En 1971 publiqué una novela en verso, El cumpleaños de Juan Ángel, con una dedicatoria a Raúl Sandic, líder revolucionario uruguayo que aún está preso. Años después me enteré de un episodio ilustrativo: cierta señora que visitaba a su hijo preso sometió a la correspondiente censura previa varios libros (El cumpleaños, incluido) que traía para el muchacho. Cuando el soldado advirtió la dedicatoria de marras, llamó de inmediato a un capitán y se lo comunicó. El oficial hojeó el libro y dijo: "Déjelo pasar, ¿no ve que está en verso?" Nnca he conocido algo más desdeñoso que la poesía.

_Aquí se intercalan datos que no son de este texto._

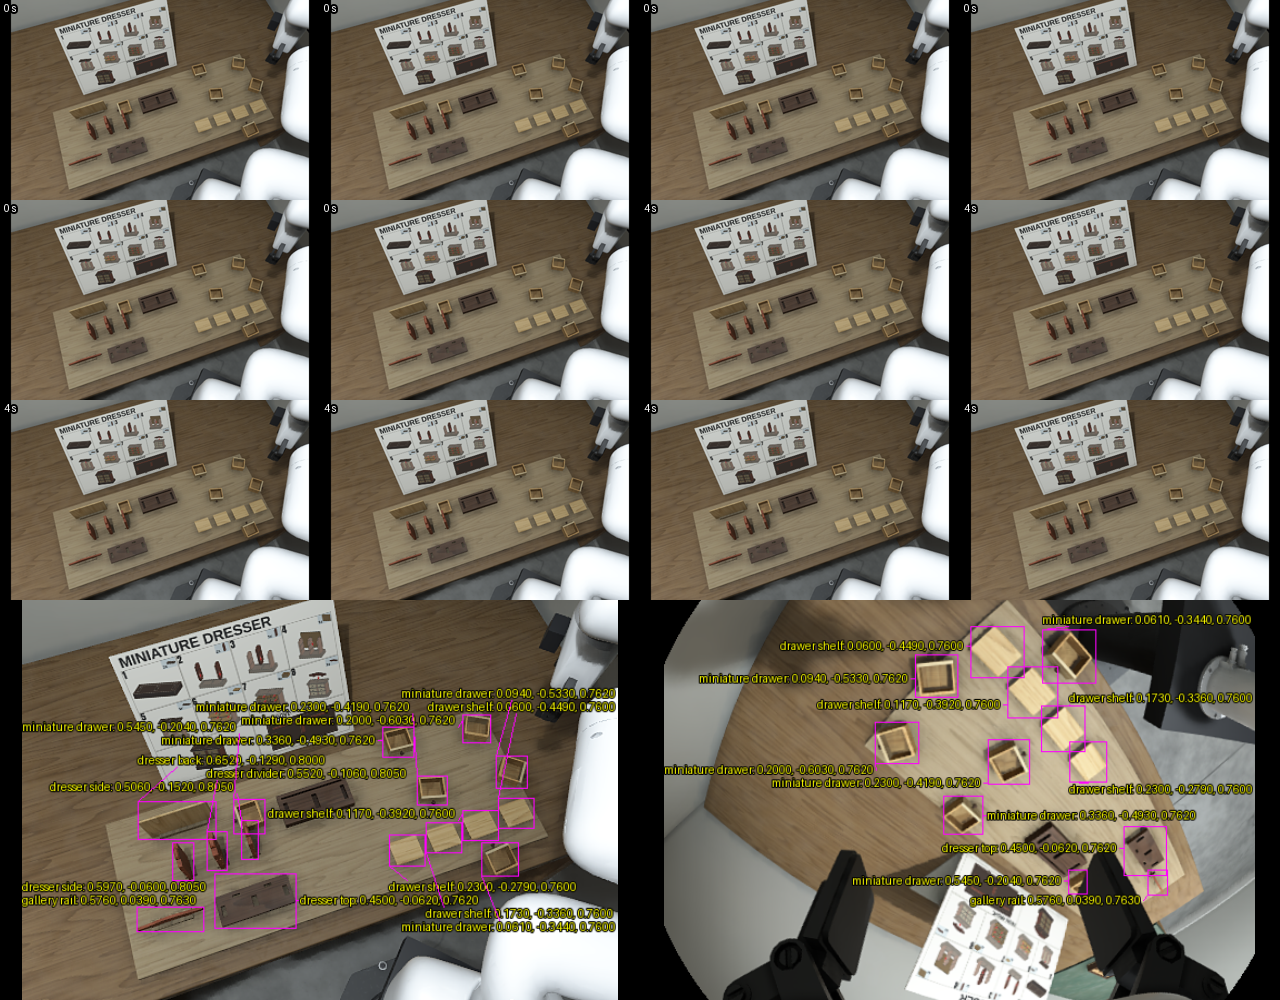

Las erratas me. han perseguido con ahínco. Pero la mayor, ya que apareció en letras de cuatro centímetros de altura, tiene relación con mi cuarto libro de cuentos, Con y sin nostalgia. Un mes antes de que apareciera el libro, un periodista quiso hacerme un reportaje, y yo, que venía de una buena bronca con motivo de una edición ¡con 150 erratas! quise tomar mis precauciones. Le dije al periodista que le concedía la entrevista siempre y cuando me permitiera revisar las pruebas. Así lo hizo, y por mi parte se las devolví puntualmente, con todas las correcciones necesarias. Horas después me telefoneó: "Olvidé anotar el título de ese nuevo libro que vas a publicar". "Con y sin nostalgia", respondí. Días después, cuando apareció el reportaje, casi no podía creerlo. En todo el artículo había una sola errata, pero estaba nada menos que en el título, y éste, en una tipografía gigantesca, ocupaba una doble página: Con y sin los tanques.

La verdad es que este último recuerdo me deja un sabor tan amargo que abandono taciturno la implacable, memoriosa egoteca, y voy en busca de la confortante presencia de los libros ajenos.